Q. Much of your book focuses on decisions made in the start-up phase. Are there other critical decisions later on, such as when the company moves into a fast-growth phase?

A. A lot of times fast growth is sparked by your bringing on rocket fuel from investors–outside parties who, as they are investing, take board seats so they can make sure that they are able to monitor their investment. That rocket fuel helps you develop a great product even quicker than if you hadn’t taken the investor money. However, because of that, the demands on the CEO are going from a technical or a scientific need–where the emphasis is on developing the product–to having to build and coordinate functions that you’ve probably never worked in and that you aren’t familiar with. At the same time as the company’s growth is starting to outstrip your capabilities, the people on the board have a very different read on whether you, as the founding CEO, should continue leading it, not only despite the fact that you have been succeeding smashingly until now, but (also) precisely because of that early success that you’ve had.

And that is a very tough thing for founders to grapple with, to get the message from outside that we’re going to fire you. Once you’ve taken that outside money, hearing from the board, “You no longer have control over who’s CEO, we’re the ones who have that say.”

Q. Does this happen often?

A. For founders who have raised outside capital, it happens more often than not. By the time that founders have gotten to raising their third round of financing, 52% of them–more than half of the founder-CEOs in my data set–have been replaced as CEO, and nearly three-fourths of those were not where the founder was raising his or her hand and saying, “I can see where this is going, I can see I’m getting in over my head.” Instead, for those three-fourths, it’s the board that’s doing the firing.

For the founder who is receiving that message, that is very much a visceral attack. It is extremely hard to take that message in a very productive, calm way, and because of that, that dramatically heightens the stakes at that key inflection point. For the company, that inflection point becomes ‘make or break’: make a smooth transition to a successor and it can lead the company to glory and riches, or have the transition go badly and imperil the company. If it’s not going to be a smooth transition, rather than solving a bunch of the company’s upcoming problems, the fight over succession can increase the risks for the investors and for the venture.

Q. It sounds like the reality of growing a company tends to be very different from the popular image of the entrepreneur who takes the company from his parents’ garage to Wall Street. Does that mythology get in the way of smart decisions?

A. I think those “Rich and King” role models are a great motivator to help people make the leap, but only if it does not blind them to the key dilemmas that they will face and prevent them from having a clear understanding of the trade-offs that they will have to make. By trying for both Rich and King at key points where a tradeoff between them is required, founders could be heightening the chances of failure rather than glory.
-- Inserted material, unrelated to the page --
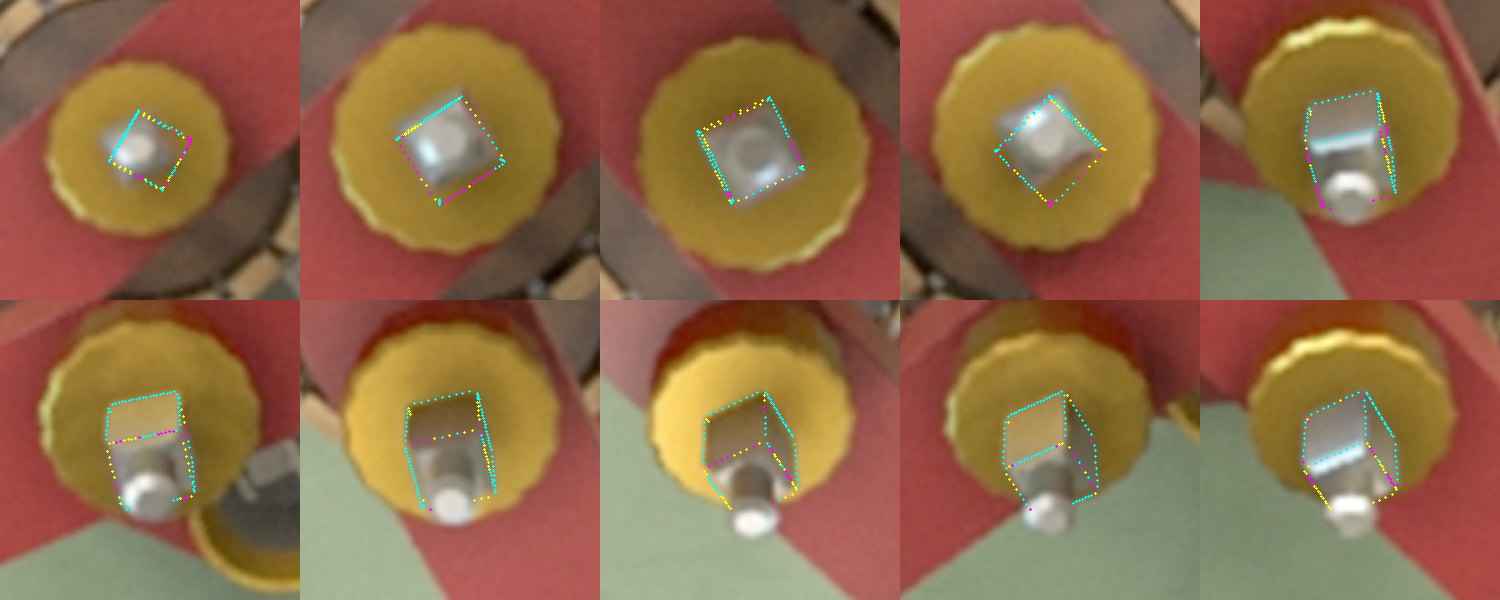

Q. Are the entrepreneurs you meet listening to what you have to say?

A. The founders that I have been working with are now thinking far more carefully about the pitfalls that the research has highlighted. Hopefully, along the way we’ll be able to start seeing that the rates of failure within start-ups start to fall as founders learn to anticipate and avoid the most common difficulties. Some research has suggested that the types of people issues that we are talking about–whom to involve in your venture and how–are the sources of almost two-thirds of all the failures within start-ups. To the extent that people think harder about them and make better decisions at key forks in the road, we should see that failure rate drop dramatically. Even a little drop in that percentage would have a huge impact on the entrepreneurial sector.